Critcatenate is an effort to keep folks up to date on critcat efforts with a monthly-ish roundup of news. Critcat is short for critical cataloging, focusing on the ethical implications of library metadata, cataloging, and classification practice, standards, and infrastructure.
#critcat in May 2025:
- new book: Platform Power and Libraries, edited by Christine Smith and published by Library Juice Press. This book “dissects the power dynamics inherently embedded to platforms that library practitioners and patrons must navigate.” Highly relevant to cataloging & metadata folks thinking about the restrictions of our vendor-controlled ILS and LSP environments! Contents:
- Platform Power and Libraries / Christine F. Smith
- Challenging Digital Property Regimes in Public Libraries / Elena Rowan
- Entanglements: How Academic and Commercial Streaming Film Platforms are Reshaping Academic Libraries, Research, and Learning / lisa Hooper
- Digital Heritage after Platformisation: Double Binds at Two Legal Deposit Libraries / Kieran Hegarty
- The Closed-Loop: Academic Publication and the Data Surveillance Conundrum / Jordan S. Sly and Joseph A. Koivisto
- new draft report available for comment: Draft PCC Guiding Principles for Use of AI and Machine Learning Technologies in Cataloging and Metadata Work. Please consider giving feedback by the August 1 deadline! This is a three-page document with broad guiding principles:
- AI is a tool to increase quality and efficiency
- Human autonomy is essential
- Metadata standards and practices apply equally
- AI usage should be beneficial
- new report: PCC Task Group for Metadata Related to Indigenous Peoples of the Americas Final Report, including:
- results of a survey on library metadata related to Indigenous Peoples
- statements on Indigenous Peoples’ right to self-determination in naming and encouraging reparative descriptive practices
- list of alternative vocabularies to LCSH to describe Indigenous groups and topics (appendix D)

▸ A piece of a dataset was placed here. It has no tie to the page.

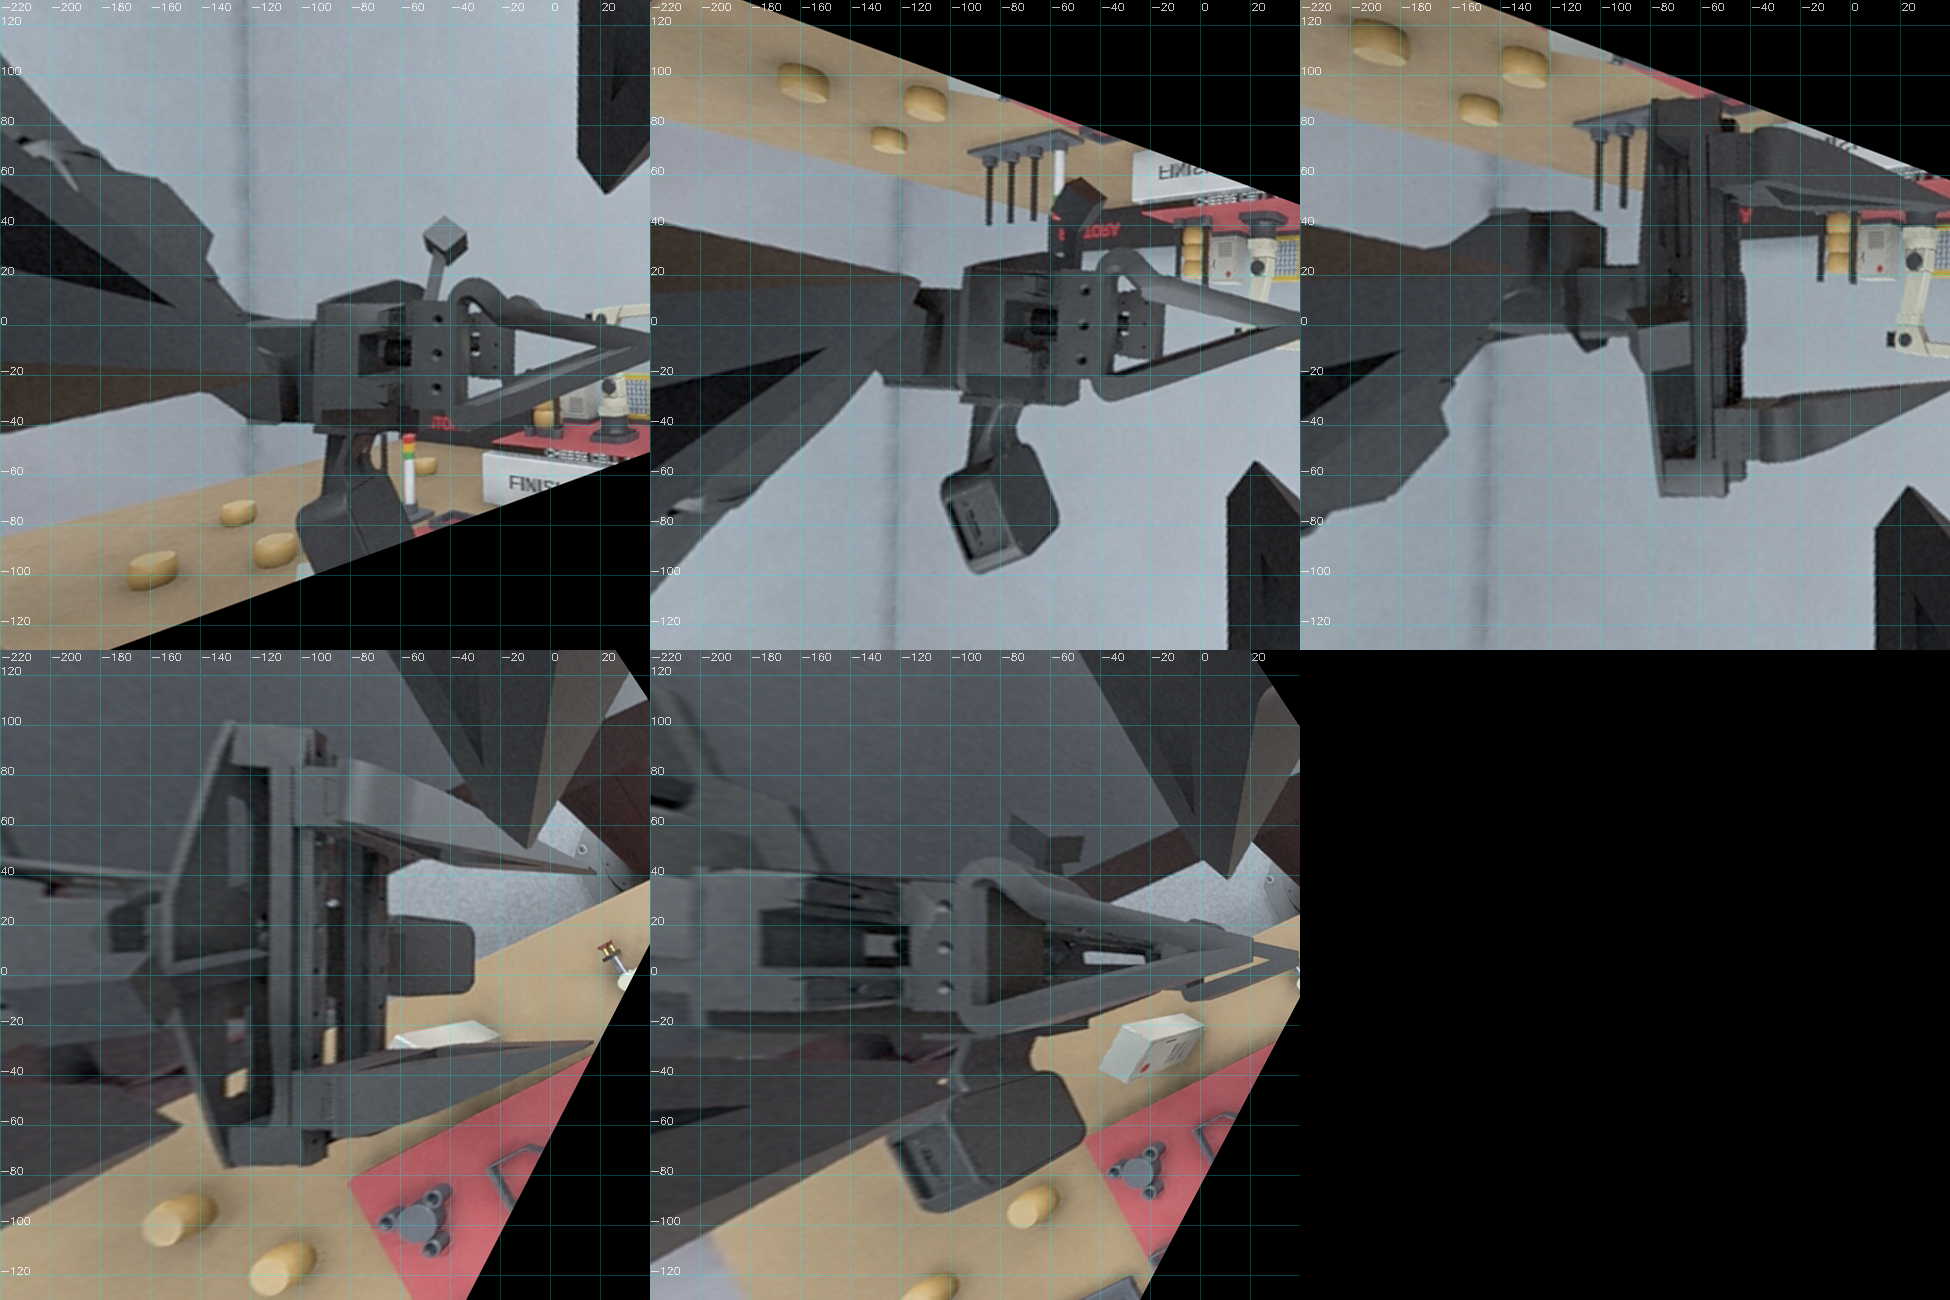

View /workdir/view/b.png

- new report: PCC SCS Task Group on Privacy in Name Authority Records, including:
- field-by-field best practices for whether a cataloger should provide information about people in name authority records
- example scenarios and suggested actions
- guidance in evaluating resources to use in 670 fields
- boilerplate text for responding to privacy-related requests to remove information from records.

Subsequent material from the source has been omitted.